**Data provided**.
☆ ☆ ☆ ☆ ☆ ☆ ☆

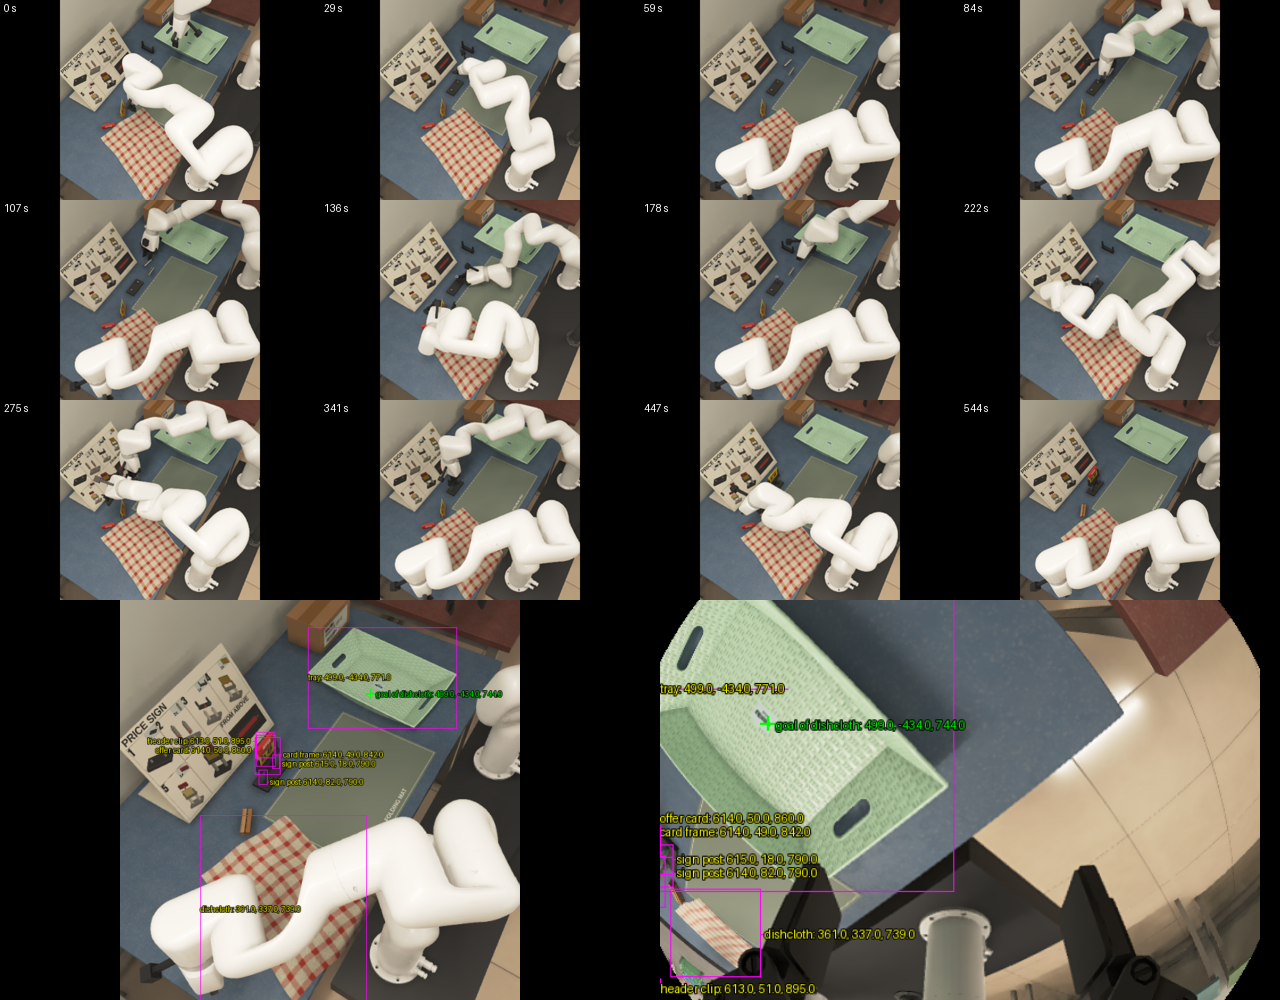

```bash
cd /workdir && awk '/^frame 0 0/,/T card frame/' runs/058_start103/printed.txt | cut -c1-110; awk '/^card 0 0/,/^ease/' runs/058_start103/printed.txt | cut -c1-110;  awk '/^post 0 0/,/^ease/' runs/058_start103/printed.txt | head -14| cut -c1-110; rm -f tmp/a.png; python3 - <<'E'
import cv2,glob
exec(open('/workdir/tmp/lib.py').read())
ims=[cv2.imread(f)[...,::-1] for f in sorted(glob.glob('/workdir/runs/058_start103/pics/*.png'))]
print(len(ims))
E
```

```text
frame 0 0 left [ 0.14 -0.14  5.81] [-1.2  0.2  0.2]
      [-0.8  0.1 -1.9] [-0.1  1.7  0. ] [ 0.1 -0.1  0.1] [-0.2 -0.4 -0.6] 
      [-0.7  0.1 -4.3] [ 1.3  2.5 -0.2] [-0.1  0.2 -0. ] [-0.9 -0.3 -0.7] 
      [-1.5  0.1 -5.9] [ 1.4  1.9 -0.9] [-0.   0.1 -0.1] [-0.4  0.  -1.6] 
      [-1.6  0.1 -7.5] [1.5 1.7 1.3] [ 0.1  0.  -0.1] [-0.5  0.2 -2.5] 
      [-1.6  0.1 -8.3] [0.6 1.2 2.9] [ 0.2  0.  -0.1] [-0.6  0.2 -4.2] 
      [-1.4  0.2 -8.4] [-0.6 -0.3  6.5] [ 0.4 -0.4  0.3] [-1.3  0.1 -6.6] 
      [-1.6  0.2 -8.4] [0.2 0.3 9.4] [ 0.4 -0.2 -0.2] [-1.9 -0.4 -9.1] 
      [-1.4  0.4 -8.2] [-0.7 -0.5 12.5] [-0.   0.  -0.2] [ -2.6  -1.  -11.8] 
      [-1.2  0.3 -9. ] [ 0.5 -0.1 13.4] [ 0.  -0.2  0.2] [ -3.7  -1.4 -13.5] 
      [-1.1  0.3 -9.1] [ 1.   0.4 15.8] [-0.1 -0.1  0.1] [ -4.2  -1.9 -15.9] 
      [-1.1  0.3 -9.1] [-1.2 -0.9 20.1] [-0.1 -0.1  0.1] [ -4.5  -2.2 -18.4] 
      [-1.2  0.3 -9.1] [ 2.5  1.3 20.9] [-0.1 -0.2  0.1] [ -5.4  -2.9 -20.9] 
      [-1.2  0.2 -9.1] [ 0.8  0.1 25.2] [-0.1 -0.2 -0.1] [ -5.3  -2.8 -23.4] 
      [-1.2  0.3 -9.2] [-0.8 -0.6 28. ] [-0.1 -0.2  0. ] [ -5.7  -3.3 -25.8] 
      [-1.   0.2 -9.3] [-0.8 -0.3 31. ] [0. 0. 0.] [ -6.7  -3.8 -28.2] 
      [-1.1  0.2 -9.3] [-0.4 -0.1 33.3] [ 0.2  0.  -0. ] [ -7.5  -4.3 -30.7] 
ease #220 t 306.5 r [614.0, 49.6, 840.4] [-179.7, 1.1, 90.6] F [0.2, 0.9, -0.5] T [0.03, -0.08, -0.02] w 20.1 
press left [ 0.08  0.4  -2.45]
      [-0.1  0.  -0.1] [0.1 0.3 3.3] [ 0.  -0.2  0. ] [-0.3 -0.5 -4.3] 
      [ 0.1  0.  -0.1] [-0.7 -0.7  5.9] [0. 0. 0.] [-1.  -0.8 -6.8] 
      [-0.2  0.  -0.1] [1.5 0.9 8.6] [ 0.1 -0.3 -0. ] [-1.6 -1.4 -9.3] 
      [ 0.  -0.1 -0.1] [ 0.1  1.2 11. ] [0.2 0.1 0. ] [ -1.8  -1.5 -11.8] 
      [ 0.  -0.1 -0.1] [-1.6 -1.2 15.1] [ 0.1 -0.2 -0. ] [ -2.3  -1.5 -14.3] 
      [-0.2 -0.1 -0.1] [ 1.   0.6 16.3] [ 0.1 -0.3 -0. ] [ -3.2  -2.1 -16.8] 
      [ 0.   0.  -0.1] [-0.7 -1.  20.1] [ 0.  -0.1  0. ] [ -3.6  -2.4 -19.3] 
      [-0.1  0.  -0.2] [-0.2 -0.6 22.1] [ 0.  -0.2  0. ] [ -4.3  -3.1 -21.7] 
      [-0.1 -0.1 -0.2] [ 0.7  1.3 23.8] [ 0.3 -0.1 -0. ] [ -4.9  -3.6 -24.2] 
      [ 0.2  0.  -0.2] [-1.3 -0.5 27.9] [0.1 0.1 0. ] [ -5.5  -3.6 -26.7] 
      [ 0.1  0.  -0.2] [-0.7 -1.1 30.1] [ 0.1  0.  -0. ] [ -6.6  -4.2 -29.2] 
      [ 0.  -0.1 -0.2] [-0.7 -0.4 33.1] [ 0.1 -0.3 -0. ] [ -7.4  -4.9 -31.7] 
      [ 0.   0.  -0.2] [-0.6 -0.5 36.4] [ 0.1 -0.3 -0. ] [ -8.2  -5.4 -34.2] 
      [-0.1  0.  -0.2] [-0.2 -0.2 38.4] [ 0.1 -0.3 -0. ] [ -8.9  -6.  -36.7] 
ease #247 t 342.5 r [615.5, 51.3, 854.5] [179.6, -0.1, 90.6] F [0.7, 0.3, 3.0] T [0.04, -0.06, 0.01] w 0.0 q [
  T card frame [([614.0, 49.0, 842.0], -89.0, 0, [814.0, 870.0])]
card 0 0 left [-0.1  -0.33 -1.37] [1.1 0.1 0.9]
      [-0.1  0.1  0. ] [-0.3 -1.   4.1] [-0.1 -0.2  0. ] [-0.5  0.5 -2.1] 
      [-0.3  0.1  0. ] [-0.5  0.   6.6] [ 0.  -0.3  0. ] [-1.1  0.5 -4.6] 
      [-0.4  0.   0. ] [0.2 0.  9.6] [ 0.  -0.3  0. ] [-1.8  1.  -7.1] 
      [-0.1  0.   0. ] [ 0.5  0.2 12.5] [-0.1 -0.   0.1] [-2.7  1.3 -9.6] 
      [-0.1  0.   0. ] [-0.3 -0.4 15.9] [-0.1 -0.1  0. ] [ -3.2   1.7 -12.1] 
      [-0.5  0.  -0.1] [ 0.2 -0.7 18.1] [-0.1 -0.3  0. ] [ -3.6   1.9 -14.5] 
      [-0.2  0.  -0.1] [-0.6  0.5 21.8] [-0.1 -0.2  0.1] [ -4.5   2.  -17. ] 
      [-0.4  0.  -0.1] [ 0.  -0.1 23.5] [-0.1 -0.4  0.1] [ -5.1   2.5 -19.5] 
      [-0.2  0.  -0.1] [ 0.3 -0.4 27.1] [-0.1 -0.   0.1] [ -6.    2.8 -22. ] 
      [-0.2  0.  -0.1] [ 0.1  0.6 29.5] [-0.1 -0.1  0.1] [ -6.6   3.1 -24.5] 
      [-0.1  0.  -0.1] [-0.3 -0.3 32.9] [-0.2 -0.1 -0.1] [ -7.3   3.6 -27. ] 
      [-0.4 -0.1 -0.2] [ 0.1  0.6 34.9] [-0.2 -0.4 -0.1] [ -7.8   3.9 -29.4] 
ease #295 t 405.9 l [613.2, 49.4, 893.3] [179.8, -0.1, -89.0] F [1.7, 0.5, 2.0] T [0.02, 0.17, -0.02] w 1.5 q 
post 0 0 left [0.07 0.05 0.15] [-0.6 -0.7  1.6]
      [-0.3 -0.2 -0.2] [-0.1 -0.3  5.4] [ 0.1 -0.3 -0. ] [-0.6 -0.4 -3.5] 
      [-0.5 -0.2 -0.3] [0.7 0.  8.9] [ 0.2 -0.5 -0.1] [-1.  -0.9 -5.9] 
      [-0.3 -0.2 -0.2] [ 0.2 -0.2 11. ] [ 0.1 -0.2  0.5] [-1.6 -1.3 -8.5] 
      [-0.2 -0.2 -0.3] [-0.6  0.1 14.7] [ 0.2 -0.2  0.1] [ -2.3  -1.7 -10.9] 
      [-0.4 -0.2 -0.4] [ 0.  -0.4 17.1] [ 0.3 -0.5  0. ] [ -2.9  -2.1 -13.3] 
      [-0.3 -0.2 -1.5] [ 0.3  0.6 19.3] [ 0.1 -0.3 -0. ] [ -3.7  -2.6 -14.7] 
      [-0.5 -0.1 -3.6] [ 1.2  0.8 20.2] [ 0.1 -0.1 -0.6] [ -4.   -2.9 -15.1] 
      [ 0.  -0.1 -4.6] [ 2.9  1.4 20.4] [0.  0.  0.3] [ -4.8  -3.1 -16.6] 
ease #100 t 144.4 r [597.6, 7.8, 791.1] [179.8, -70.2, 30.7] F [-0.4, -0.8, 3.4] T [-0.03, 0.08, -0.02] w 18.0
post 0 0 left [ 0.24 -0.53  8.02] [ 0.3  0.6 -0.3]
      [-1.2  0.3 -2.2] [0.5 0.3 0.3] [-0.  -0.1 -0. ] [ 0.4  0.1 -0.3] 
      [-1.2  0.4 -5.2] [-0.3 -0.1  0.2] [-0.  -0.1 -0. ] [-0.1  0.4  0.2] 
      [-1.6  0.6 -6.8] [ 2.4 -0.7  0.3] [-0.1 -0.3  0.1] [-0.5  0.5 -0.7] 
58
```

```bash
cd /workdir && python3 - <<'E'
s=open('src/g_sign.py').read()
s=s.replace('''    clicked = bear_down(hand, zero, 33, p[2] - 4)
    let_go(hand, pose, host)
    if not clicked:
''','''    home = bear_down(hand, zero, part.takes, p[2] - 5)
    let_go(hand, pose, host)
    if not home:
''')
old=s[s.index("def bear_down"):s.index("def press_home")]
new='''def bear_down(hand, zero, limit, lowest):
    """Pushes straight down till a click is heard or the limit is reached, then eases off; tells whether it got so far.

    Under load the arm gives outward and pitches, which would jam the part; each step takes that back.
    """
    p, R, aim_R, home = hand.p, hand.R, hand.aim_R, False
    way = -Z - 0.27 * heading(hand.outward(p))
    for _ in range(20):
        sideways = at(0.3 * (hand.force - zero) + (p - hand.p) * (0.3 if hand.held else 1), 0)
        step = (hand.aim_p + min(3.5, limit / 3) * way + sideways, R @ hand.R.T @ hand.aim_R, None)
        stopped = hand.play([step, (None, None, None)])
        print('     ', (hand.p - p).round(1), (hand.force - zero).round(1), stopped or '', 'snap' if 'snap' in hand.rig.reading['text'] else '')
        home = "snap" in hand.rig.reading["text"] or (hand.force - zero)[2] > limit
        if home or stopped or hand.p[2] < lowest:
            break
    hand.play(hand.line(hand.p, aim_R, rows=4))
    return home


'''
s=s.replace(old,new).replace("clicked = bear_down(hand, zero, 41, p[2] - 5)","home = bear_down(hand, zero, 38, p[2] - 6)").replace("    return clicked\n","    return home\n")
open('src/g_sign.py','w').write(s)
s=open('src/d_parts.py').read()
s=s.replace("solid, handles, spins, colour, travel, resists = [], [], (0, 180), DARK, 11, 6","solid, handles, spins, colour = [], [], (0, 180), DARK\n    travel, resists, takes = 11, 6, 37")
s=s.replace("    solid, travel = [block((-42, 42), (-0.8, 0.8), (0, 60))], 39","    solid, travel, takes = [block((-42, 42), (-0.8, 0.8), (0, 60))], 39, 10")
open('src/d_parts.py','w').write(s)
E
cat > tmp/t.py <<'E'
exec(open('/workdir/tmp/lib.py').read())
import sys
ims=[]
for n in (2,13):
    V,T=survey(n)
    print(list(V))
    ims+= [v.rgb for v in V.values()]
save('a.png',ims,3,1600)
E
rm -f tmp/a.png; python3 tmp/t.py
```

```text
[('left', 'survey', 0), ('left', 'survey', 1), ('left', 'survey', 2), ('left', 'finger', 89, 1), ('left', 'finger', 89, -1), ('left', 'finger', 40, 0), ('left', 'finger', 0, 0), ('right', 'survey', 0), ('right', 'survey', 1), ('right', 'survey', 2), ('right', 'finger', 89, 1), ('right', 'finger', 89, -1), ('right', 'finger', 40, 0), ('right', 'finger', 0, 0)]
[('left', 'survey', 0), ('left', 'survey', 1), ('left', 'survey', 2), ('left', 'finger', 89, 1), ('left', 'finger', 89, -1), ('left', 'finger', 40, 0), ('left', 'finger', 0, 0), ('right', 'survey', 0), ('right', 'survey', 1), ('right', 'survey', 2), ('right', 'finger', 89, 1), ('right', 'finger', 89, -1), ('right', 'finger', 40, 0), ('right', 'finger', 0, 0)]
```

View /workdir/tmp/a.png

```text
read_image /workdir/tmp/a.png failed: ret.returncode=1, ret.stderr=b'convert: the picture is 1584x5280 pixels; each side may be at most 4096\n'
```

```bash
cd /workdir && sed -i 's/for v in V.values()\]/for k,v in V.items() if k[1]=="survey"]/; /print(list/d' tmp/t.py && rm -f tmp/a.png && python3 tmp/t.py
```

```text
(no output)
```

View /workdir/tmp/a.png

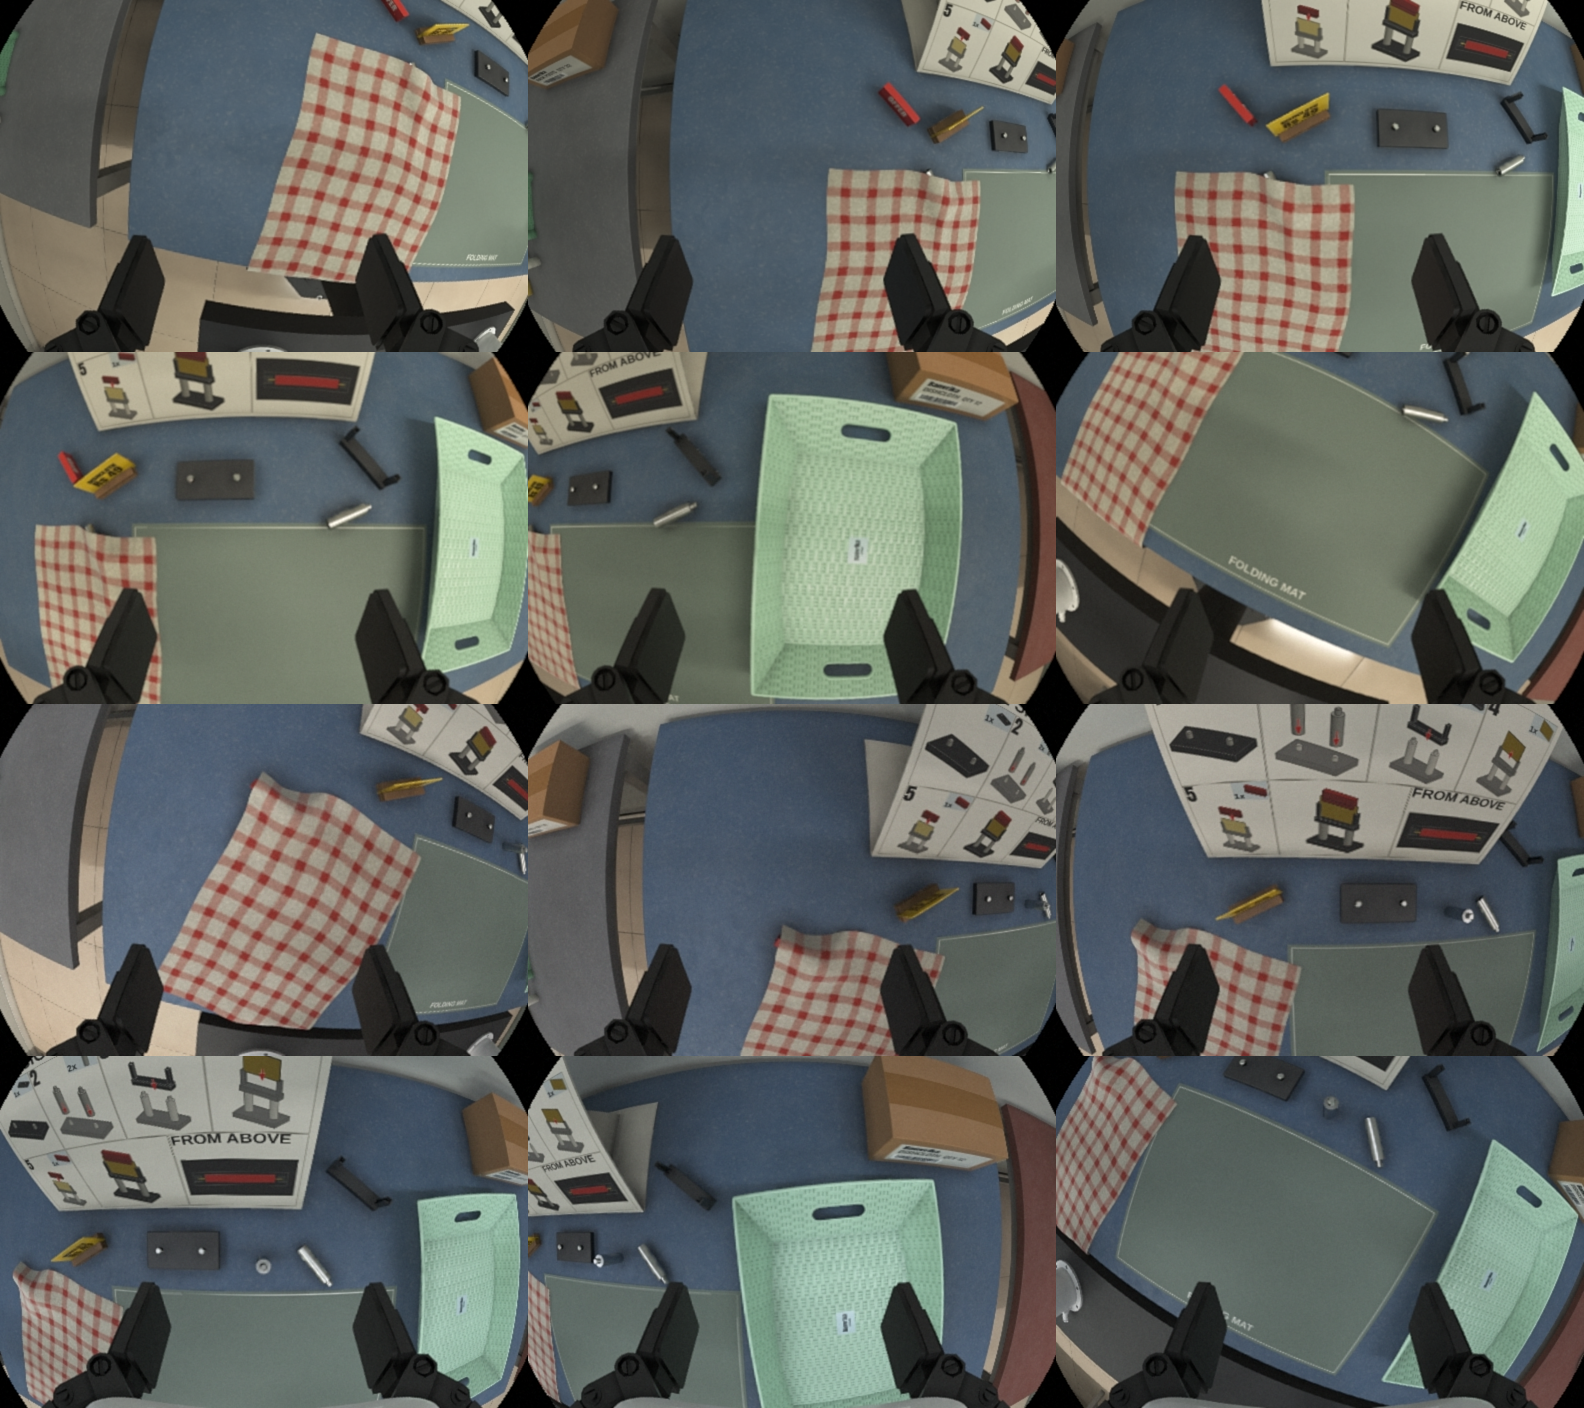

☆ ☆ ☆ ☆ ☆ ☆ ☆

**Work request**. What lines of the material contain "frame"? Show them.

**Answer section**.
cd /workdir && awk '/^frame 0 0/,/T card frame/' runs/058_start103/printed.txt | cut -c1-110; awk '/^card 0 0/,/^ease/' runs/058_start103/printed.txt | cut -c1-110;  awk '/^post 0 0/,/^ease/' runs/058_start103/printed.txt | head -14| cut -c1-110; rm -f tmp/a.png; python3 - <<'E'
frame 0 0 left [ 0.14 -0.14  5.81] [-1.2  0.2  0.2]
  T card frame [([614.0, 49.0, 842.0], -89.0, 0, [814.0, 870.0])]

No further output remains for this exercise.